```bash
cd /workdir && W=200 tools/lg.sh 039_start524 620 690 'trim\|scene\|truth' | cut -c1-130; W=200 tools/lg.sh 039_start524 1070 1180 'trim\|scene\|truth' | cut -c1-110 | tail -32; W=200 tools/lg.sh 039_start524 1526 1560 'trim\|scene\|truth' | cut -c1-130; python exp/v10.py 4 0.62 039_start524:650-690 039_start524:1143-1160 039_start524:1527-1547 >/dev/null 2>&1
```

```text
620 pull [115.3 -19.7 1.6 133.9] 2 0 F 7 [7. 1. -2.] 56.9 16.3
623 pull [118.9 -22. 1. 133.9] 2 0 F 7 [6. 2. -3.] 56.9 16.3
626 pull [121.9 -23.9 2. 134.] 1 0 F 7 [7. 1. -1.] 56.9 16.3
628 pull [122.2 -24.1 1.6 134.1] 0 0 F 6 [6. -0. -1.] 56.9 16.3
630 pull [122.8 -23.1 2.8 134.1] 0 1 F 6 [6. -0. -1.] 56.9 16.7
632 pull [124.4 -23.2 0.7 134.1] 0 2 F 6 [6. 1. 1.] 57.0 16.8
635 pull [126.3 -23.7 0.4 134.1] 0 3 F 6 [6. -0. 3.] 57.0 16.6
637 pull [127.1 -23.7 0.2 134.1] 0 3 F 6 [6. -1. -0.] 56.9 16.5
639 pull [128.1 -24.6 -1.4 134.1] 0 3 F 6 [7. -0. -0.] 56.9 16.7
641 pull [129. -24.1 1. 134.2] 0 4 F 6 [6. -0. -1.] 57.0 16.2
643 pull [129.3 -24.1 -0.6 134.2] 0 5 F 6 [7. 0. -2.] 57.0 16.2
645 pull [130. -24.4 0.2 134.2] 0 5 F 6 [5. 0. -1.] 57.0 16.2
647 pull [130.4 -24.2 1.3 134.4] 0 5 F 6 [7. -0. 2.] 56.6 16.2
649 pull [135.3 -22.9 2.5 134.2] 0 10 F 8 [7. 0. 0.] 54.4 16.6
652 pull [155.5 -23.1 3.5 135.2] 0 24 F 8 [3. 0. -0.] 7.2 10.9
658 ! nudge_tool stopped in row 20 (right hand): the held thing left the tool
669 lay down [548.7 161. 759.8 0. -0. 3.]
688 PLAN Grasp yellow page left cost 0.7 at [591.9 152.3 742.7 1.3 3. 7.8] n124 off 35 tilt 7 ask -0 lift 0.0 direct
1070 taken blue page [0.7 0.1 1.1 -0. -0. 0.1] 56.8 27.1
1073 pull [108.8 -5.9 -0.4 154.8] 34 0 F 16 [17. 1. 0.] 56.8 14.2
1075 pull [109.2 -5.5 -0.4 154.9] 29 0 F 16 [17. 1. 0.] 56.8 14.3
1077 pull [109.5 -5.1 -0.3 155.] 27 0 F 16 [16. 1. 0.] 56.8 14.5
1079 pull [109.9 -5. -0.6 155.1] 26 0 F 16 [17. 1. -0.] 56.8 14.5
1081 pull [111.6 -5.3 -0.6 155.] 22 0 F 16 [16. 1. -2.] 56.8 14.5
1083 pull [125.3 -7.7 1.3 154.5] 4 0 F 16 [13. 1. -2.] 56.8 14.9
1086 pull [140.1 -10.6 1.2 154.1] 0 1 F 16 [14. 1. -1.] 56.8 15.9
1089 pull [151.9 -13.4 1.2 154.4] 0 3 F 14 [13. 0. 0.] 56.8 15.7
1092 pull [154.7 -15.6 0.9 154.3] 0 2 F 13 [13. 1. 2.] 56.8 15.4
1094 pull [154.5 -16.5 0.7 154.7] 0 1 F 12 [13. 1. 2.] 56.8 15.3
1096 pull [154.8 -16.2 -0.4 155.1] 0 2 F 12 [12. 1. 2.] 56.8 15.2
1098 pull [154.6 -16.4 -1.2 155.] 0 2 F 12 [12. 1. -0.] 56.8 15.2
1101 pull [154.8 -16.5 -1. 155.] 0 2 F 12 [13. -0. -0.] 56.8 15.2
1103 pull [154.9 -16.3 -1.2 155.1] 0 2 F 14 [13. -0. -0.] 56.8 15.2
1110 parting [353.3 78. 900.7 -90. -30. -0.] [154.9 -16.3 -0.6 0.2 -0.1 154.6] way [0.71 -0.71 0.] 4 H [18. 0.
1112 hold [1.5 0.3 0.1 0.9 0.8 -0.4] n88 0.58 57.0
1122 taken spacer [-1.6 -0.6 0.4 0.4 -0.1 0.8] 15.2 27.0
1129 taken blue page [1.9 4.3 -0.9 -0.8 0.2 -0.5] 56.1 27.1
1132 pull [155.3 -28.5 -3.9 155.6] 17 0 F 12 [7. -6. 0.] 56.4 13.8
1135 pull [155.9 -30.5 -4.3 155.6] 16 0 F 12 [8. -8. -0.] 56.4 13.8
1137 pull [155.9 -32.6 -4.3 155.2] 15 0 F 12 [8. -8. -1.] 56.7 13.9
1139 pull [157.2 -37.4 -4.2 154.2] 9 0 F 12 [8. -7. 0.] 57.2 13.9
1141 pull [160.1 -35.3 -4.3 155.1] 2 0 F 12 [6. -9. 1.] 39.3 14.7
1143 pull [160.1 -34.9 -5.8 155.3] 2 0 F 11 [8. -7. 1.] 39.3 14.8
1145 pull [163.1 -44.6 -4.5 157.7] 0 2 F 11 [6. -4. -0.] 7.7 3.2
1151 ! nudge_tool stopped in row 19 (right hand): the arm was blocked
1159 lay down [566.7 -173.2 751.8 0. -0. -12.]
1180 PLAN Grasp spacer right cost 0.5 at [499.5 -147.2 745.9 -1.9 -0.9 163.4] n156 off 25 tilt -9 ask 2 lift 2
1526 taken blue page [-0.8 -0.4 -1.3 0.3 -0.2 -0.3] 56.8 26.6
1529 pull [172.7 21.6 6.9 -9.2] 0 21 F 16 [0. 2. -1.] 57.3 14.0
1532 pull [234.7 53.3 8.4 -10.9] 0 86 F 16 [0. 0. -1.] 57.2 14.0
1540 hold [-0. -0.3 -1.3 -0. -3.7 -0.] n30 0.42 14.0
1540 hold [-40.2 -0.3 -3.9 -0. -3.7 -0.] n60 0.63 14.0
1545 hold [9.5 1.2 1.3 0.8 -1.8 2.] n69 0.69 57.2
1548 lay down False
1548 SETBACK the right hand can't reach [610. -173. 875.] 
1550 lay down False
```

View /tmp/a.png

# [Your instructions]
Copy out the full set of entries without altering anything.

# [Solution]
```bash
cd /workdir && W=200 tools/lg.sh 039_start524 620 690 'trim\|scene\|truth' | cut -c1-130; W=200 tools/lg.sh 039_start524 1070 1180 'trim\|scene\|truth' | cut -c1-110 | tail -32; W=200 tools/lg.sh 039_start524 1526 1560 'trim\|scene\|truth' | cut -c1-130; python exp/v10.py 4 0.62 039_start524:650-690 039_start524:1143-1160 039_start524:1527-1547 >/dev/null 2>&1
```

```text
620 pull [115.3 -19.7 1.6 133.9] 2 0 F 7 [7. 1. -2.] 56.9 16.3
623 pull [118.9 -22. 1. 133.9] 2 0 F 7 [6. 2. -3.] 56.9 16.3
626 pull [121.9 -23.9 2. 134.] 1 0 F 7 [7. 1. -1.] 56.9 16.3
628 pull [122.2 -24.1 1.6 134.1] 0 0 F 6 [6. -0. -1.] 56.9 16.3
630 pull [122.8 -23.1 2.8 134.1] 0 1 F 6 [6. -0. -1.] 56.9 16.7
632 pull [124.4 -23.2 0.7 134.1] 0 2 F 6 [6. 1. 1.] 57.0 16.8
635 pull [126.3 -23.7 0.4 134.1] 0 3 F 6 [6. -0. 3.] 57.0 16.6
637 pull [127.1 -23.7 0.2 134.1] 0 3 F 6 [6. -1. -0.] 56.9 16.5
639 pull [128.1 -24.6 -1.4 134.1] 0 3 F 6 [7. -0. -0.] 56.9 16.7
641 pull [129. -24.1 1. 134.2] 0 4 F 6 [6. -0. -1.] 57.0 16.2
643 pull [129.3 -24.1 -0.6 134.2] 0 5 F 6 [7. 0. -2.] 57.0 16.2
645 pull [130. -24.4 0.2 134.2] 0 5 F 6 [5. 0. -1.] 57.0 16.2
647 pull [130.4 -24.2 1.3 134.4] 0 5 F 6 [7. -0. 2.] 56.6 16.2
649 pull [135.3 -22.9 2.5 134.2] 0 10 F 8 [7. 0. 0.] 54.4 16.6
652 pull [155.5 -23.1 3.5 135.2] 0 24 F 8 [3. 0. -0.] 7.2 10.9
658 ! nudge_tool stopped in row 20 (right hand): the held thing left the tool
669 lay down [548.7 161. 759.8 0. -0. 3.]
688 PLAN Grasp yellow page left cost 0.7 at [591.9 152.3 742.7 1.3 3. 7.8] n124 off 35 tilt 7 ask -0 lift 0.0 direct
1070 taken blue page [0.7 0.1 1.1 -0. -0. 0.1] 56.8 27.1
1073 pull [108.8 -5.9 -0.4 154.8] 34 0 F 16 [17. 1. 0.] 56.8 14.2
1075 pull [109.2 -5.5 -0.4 154.9] 29 0 F 16 [17. 1. 0.] 56.8 14.3
1077 pull [109.5 -5.1 -0.3 155.] 27 0 F 16 [16. 1. 0.] 56.8 14.5
1079 pull [109.9 -5. -0.6 155.1] 26 0 F 16 [17. 1. -0.] 56.8 14.5
1081 pull [111.6 -5.3 -0.6 155.] 22 0 F 16 [16. 1. -2.] 56.8 14.5
1083 pull [125.3 -7.7 1.3 154.5] 4 0 F 16 [13. 1. -2.] 56.8 14.9
1086 pull [140.1 -10.6 1.2 154.1] 0 1 F 16 [14. 1. -1.] 56.8 15.9
1089 pull [151.9 -13.4 1.2 154.4] 0 3 F 14 [13. 0. 0.] 56.8 15.7
1092 pull [154.7 -15.6 0.9 154.3] 0 2 F 13 [13. 1. 2.] 56.8 15.4
1094 pull [154.5 -16.5 0.7 154.7] 0 1 F 12 [13. 1. 2.] 56.8 15.3
1096 pull [154.8 -16.2 -0.4 155.1] 0 2 F 12 [12. 1. 2.] 56.8 15.2
1098 pull [154.6 -16.4 -1.2 155.] 0 2 F 12 [12. 1. -0.] 56.8 15.2
1101 pull [154.8 -16.5 -1. 155.] 0 2 F 12 [13. -0. -0.] 56.8 15.2
1103 pull [154.9 -16.3 -1.2 155.1] 0 2 F 14 [13. -0. -0.] 56.8 15.2
1110 parting [353.3 78. 900.7 -90. -30. -0.] [154.9 -16.3 -0.6 0.2 -0.1 154.6] way [0.71 -0.71 0.] 4 H [18. 0.
1112 hold [1.5 0.3 0.1 0.9 0.8 -0.4] n88 0.58 57.0
1122 taken spacer [-1.6 -0.6 0.4 0.4 -0.1 0.8] 15.2 27.0
1129 taken blue page [1.9 4.3 -0.9 -0.8 0.2 -0.5] 56.1 27.1
1132 pull [155.3 -28.5 -3.9 155.6] 17 0 F 12 [7. -6. 0.] 56.4 13.8
1135 pull [155.9 -30.5 -4.3 155.6] 16 0 F 12 [8. -8. -0.] 56.4 13.8
1137 pull [155.9 -32.6 -4.3 155.2] 15 0 F 12 [8. -8. -1.] 56.7 13.9
1139 pull [157.2 -37.4 -4.2 154.2] 9 0 F 12 [8. -7. 0.] 57.2 13.9
1141 pull [160.1 -35.3 -4.3 155.1] 2 0 F 12 [6. -9. 1.] 39.3 14.7
1143 pull [160.1 -34.9 -5.8 155.3] 2 0 F 11 [8. -7. 1.] 39.3 14.8
1145 pull [163.1 -44.6 -4.5 157.7] 0 2 F 11 [6. -4. -0.] 7.7 3.2
1151 ! nudge_tool stopped in row 19 (right hand): the arm was blocked
1159 lay down [566.7 -173.2 751.8 0. -0. -12.]
1180 PLAN Grasp spacer right cost 0.5 at [499.5 -147.2 745.9 -1.9 -0.9 163.4] n156 off 25 tilt -9 ask 2 lift 2
1526 taken blue page [-0.8 -0.4 -1.3 0.3 -0.2 -0.3] 56.8 26.6
1529 pull [172.7 21.6 6.9 -9.2] 0 21 F 16 [0. 2. -1.] 57.3 14.0
1532 pull [234.7 53.3 8.4 -10.9] 0 86 F 16 [0. 0. -1.] 57.2 14.0
1540 hold [-0. -0.3 -1.3 -0. -3.7 -0.] n30 0.42 14.0
1540 hold [-40.2 -0.3 -3.9 -0. -3.7 -0.] n60 0.63 14.0
1545 hold [9.5 1.2 1.3 0.8 -1.8 2.] n69 0.69 57.2
1548 lay down False
1548 SETBACK the right hand can't reach [610. -173. 875.] 
1550 lay down False
```

View /tmp/a.png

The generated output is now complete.